Suitable for: Annuals, bedding plants, vegetables, tender perennials
Timing: Usually spring
Difficulty: Moderate

Why sow seeds indoors

Sowing seeds indoors is easy and fun, but do bear in mind that the seedlings will need regular care for several months. You’ll also need space in a greenhouse or on a bright windowsill to keep them until they’re ready to be moved outdoors.

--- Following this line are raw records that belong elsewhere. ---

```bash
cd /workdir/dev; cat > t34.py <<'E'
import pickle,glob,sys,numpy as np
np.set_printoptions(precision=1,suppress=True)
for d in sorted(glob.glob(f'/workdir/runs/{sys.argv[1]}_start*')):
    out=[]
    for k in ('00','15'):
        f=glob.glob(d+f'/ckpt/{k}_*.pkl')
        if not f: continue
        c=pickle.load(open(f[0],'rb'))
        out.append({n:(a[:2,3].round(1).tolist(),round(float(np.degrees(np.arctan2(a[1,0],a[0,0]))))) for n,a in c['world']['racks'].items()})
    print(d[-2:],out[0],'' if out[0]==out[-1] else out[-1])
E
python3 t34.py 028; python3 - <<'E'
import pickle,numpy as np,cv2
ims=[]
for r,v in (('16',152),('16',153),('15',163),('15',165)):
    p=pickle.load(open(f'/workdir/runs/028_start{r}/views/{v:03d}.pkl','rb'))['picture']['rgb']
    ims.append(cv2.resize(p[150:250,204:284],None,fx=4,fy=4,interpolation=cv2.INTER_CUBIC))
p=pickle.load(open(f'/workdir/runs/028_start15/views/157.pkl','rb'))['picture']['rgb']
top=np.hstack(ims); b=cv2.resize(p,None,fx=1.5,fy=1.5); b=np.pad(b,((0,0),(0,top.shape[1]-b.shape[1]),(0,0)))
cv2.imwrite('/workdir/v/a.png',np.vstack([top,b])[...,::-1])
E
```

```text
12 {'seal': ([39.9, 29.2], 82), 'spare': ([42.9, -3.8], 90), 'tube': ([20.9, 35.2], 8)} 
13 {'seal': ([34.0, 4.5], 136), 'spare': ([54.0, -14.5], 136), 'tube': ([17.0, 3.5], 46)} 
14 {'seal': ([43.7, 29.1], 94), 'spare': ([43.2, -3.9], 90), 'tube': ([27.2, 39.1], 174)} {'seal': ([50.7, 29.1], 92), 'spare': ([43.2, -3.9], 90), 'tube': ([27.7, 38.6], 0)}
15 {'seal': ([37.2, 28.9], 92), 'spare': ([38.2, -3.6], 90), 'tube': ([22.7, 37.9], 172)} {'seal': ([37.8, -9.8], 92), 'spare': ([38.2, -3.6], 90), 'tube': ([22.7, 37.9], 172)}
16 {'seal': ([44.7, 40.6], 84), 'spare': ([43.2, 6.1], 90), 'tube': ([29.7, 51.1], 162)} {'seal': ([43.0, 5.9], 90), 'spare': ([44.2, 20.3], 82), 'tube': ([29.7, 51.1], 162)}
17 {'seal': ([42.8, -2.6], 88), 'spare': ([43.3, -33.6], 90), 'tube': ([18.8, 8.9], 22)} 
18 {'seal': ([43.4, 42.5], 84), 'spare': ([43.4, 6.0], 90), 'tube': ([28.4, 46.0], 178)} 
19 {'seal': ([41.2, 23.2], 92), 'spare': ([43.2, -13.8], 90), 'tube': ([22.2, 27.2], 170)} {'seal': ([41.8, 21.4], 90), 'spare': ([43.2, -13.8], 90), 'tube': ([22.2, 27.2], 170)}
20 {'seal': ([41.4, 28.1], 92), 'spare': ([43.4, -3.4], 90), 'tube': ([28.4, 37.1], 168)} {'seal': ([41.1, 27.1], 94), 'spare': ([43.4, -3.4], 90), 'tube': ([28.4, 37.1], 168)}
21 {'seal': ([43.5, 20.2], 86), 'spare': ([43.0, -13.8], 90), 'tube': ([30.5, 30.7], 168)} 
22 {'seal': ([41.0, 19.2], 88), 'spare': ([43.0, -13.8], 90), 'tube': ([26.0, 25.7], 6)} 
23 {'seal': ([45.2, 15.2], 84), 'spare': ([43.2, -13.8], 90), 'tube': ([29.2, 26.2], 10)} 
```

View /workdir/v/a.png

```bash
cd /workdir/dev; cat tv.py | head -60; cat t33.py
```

Reasons to sow indoors include:

  • Frost-free conditions - Some plants need warm conditions to germinate and grow, such as tender and half-hardy flowers and vegetables
  • Safeguarding - To provide additional protection, perhaps from slugs or damp weather
  • Faster, more reliable germination
  • Head start - If you want earlier crops or flowers, sowing seeds indoors gives you a head start
  • Additional time - Sowing indoors gives slow-growing plants the additional time they need to flower or crop
  • Ensures success - Particularly if you only have a few seeds, or they are rare or expensive  

You can sow a wide range of seeds indoors, including:

  • Tender crops - such as tomatoes, chillies and courgettes
  • Half-hardy annuals - such as cosmos and nasturtiums
  • Hardy annuals and veg - to give them a head start, such as sunflowers and broccoli
  • Annual climbers - such as morning glory and sweet peas
  • Perennials - such as delphiniums and echinacea, although these may not flower in their first summer
  • Tender herbs - such as basil
  • Slow-growing crops - such as celeriac

Where to sow seeds and grow on

You can sow into small pots, seed trays or modular trays, as well as recycled containers such as fruit punnets, juice cartons or yoghurt pots with holes cut in the base, as well as pots made from strips of newspaper or toilet roll middles. If you choose to re-use seed trays or pots from last year, make sure they are thoroughly cleaned out.

Seed packets will give details of whether seeds should be sown indoors or outside.

Seedlings of Sweet peas in paper tubes and a modular tray

Top tip

Large seeds can be sown individually in modules or small pots, while smaller seeds are best sown in shallow seed trays.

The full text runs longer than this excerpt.